Every once in a while a new product comes on the market that is so revolutionary it will change your life. When this happens, I feel that this public forum needs to be used in order to spread the Word so that no one’s life will be untouched by this glory. Yes, you guessed it: I am talking about Lowrey’s Bacon Curls Microwave Pork Rinds.
Let me back up just a moment. I have spoken before about my clinically relevant relationship with food. From that post, you might get the impression that I am an omnivore and will eat almost anything. This is almost true, but not quite. For example, I don’t really like mushrooms. I like the earthy flavor of them well enough, but I have this psychological dislike of chewing a fungus that is genetically almost exactly similar to jock itch. The same goes for most shellfish (clams, oysters, scallops) which feel rubbery and look like globs of boogers.
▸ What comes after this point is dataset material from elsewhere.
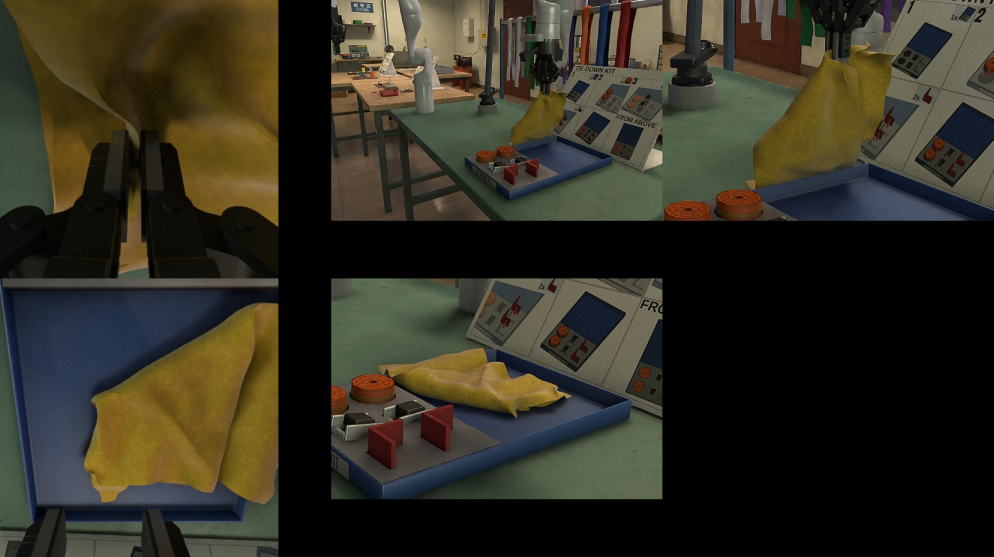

That said, I acknowledge that on a gut level a lot of what you like is what you grew up with, and a lot of what you don’t like is what you didn’t grow up with. I grew up eating things that most people (in the south) think are nasty. I like gefilte fish which is, if you stop and think about it, yucky little globs of ground up trash fish floating in gelatin. I like whitefish, which stares up at you from the plate. I love love love chopped liver, which is exactly what it sounds like. I used to love love love tongue, until one day I saw an actual cow’s tongue in my grandmother’s refrigerator, about the size of a loaf of rye bread, curled up as if it were licking something, with taste buds prominent and obvious, ready for slicing. Although I would probably still enjoy the flavor and texture, as I used to, I can’t quit thinking about that image.
I didn’t grow up with a lot of traditional Southern foods in my home, despite having spent my early, formative years (up until fourth grade) in the states of Georgia, Tennessee, and Texas. Just about everything Southern is pig related. Pork, ham, and bacon are all staples of primary importance here, up there with bread and milk and toilet paper. Even green beans are pork products, having been boiled along with fat back for the taste. I’ve mentioned before that I grew up Jewish. Although my parents never kept kosher, my grandparents on both sides did, and it just didn’t occur to my parents to cook pork chops or buy a ham because it wasn’t what they grew up with.
All of which is to say that I never encountered a pork rind until I was a grownup. I was initially flabbergasted by them, and never could really understand the appeal of fried pig skin that for reasons unclear to me somehow puffed up like and was sold in the same aisle as a Cheeto. This (going back to my initial ‘it’s what you grew up with’ statement) is all despite the fact that I know lots of people who eat and love gribenes (GRIH-buh-ness) which is essentially the same thing as pork rinds, only they aren’t puffy and they are made out of chicken or duck skin and served with onions, as all good food should be.
So, on to Lowrey’s Bacon Curls Microwave Pork Rinds. Despite the fact that I have never actually purchased a bag of pork rinds for my own personal eating (though I have tried them, and will admit that they aren’t terrible), after twenty-two years of adult living in the south I have come to recognize and accept them as a normal snack food. I expect to see them in big, clear bags on the snack aisle, just like I expect to see tortilla chips.
Yesterday, I went for a depressing hospital visit at Athens Regional with my friend and co-worker, Diane. (But for going to see a new baby, is there any such thing as a non-depressing hospital visit?) Afterwards, Diane and I went to the Varsity for its unique culinary delights, and then we stopped at Fred’s to get paper towels for the office. As I was checking out, there amongst the Tic-Tacs and gum, I saw the package of Microwave Pork Rinds. It looked for all the world like a pack of microwave popcorn. I said to the cashier, “What is this? Is this pork rind flavored popcorn?”
His face lit up like a five year old asked to explain about his Matchbox Car collection. “They are awesome! You know how when you are making pork rinds they are these little flat things, and then when you cook them they get all big and puffy like the pork rinds we know and love?” (Actually, I had no idea, but I smiled and nodded and maybe even said, “Sure” so as not to interrupt this reverent flow.) “Well this lets the microwave do what the oven normally does. And the best part is they are warm and….” At this point he got a very blissful look on his face and his eyes rolled heavenward as he relived the microwave-warmed freshly puffed pork rind experience in his mind.
Naturally, I bought three bags.
Last night, I broke open a package and tried it out. I was instructed to unfold the package, shake it five or six times, and then microwave it on high until it quit expanding. I did, we poured out the contents on to the counter. They tasted like warm pork rinds. Granted, I am not a pork rind connoisseur, but they tasted, more or less, like pork rinds to me, only warm, and between the four people in my family we ate maybe a third of what was in the bag.
But my skeptical, cynical Yankee palate should not be the deciding factor. I want each and every one of you to get that blissed out look the clerk at Fred’s had. If you can’t make it to the Athens Fred’s, you can find it on Amazon. Let me know what you think. We’ll discuss it over a bowl of borscht.